Article Search

 


Upcoming Exhibitions

Gifts For All Occasions


Artist Search


Sainsbury Centre for Visual Art


Norfolk Museums & Archeology Services

Colchester Institute

University Campus Suffolk

Are you a collector? Read about Caro, Longueville, Aitchison and Ackroyd here

Green Pebble artists speak their minds in their blogs


Green Pebble Magazine

Articles> Robert Priseman

Robert Priseman: Head Space
Green Pebble June 2009 issue

 

 

 

 

 


Image published with permission of The Goldmark Gallery

Enter a room, any room, and what does a person know about its history? Do they sense the drama that has unfolded there in the past or is the room neutral, reflecting only what we choose to project onto it? What if someone has died there, committed suicide, or been executed? Is there a way of judging the event just from observing the space?

For Robert Priseman, these are some of the questions he seeks to address with his large, eerily still oil paintings of ‘spaces’. Whether the subject matter is a hospital surgery, a hallway or an execution chamber, his paintings and etchings invite the viewer to step onto an abandoned stage after the drama has passed, and to reflect on the life-changing, often ugly, events that have been played out there.

‘Don’t get me wrong, I like things that are really beautiful,’ Robert says over lunch at his home and studio in Wivenhoe, Essex. ‘But I want to draw people in, in order to show them something that isn’t so beautiful.’

The dichotomy he creates has a ‘push-me-pull-you’ effect which he achieves by removing all figures from the composition and then stripping down colour, perspective and subject matter to the point where the viewer becomes the figure in the painting.

‘You’re engaged before you realize what it is you’re looking at,’ he explains. ‘The idea is to create an environment which has the initial appearance of being quite soothing. I like the idea of someone coming across one of my paintings and thinking, Oh, that’s interesting and then realizing what they’re looking at and going, Ugh! To me, that creates a fuller sense of engagement; it becomes intellectually interesting.’

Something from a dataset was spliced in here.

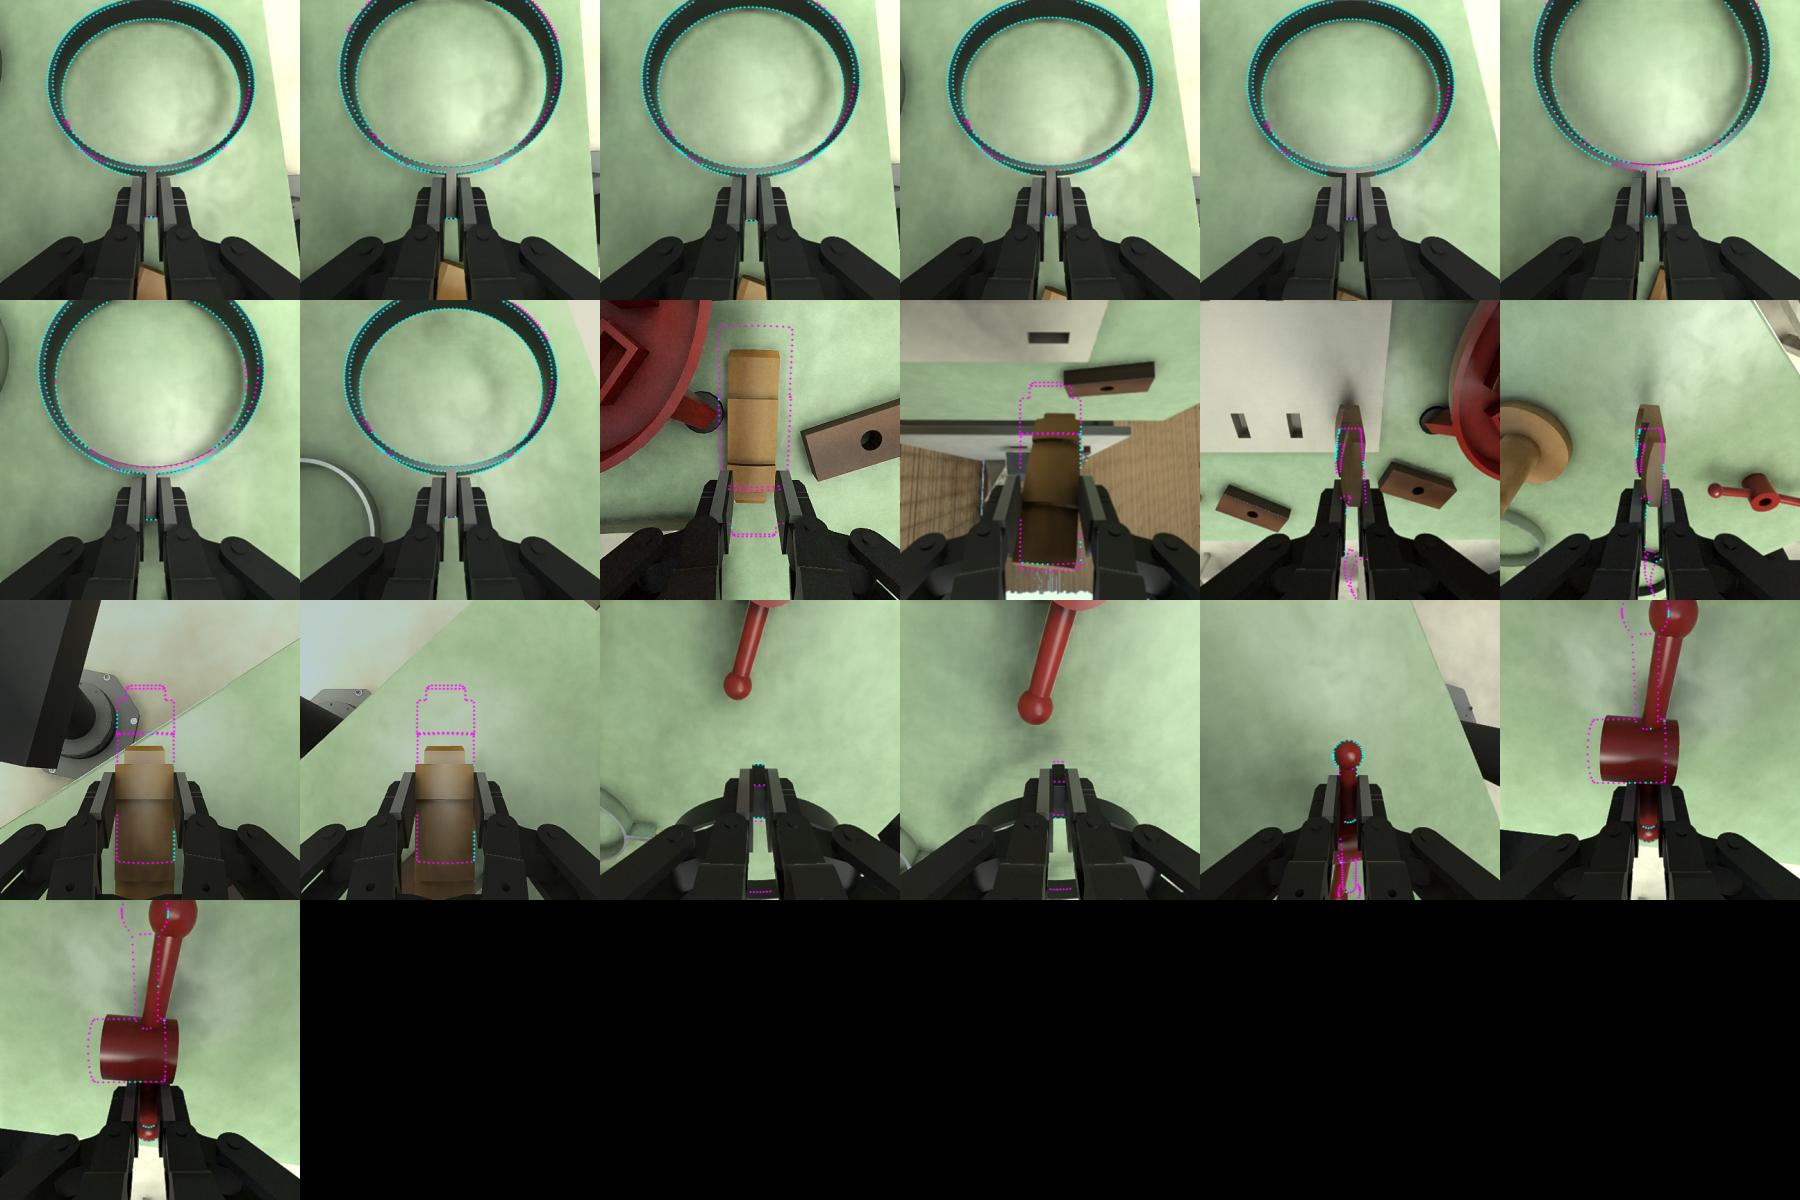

His subject matters are unnerving: hospitals; subterranean spaces; the life of artist Francis Bacon; international methods of execution; and most recently, the history of gas chambers. At first glance it is possible to assume Robert’s fascination with the macabre is an attention-grabbing ploy: even with an Arts Council grant in his pocket, for instance, he was unable to arrange a viewing of an execution chamber because the prison services felt he was trying to profit from other people’s misery.

But speak to him, and view his art, and an entirely different ethos emerges. Nothing about 43-year-old Robert Priseman suggests he is interested in reveling in the ghoulish. Quite the opposite: ‘I want to hold up a mirror. I’m not looking to make a moral judgment, I’m looking to allow others to explore the morality of what they’re engaged in.’

And he does this by creating large life-size works that are subdued, soft, carefully executed, and extremely unsettling.
..

This is only a small part of Green Pebble's feature article. Please email us to discuss receiving a copy of this article.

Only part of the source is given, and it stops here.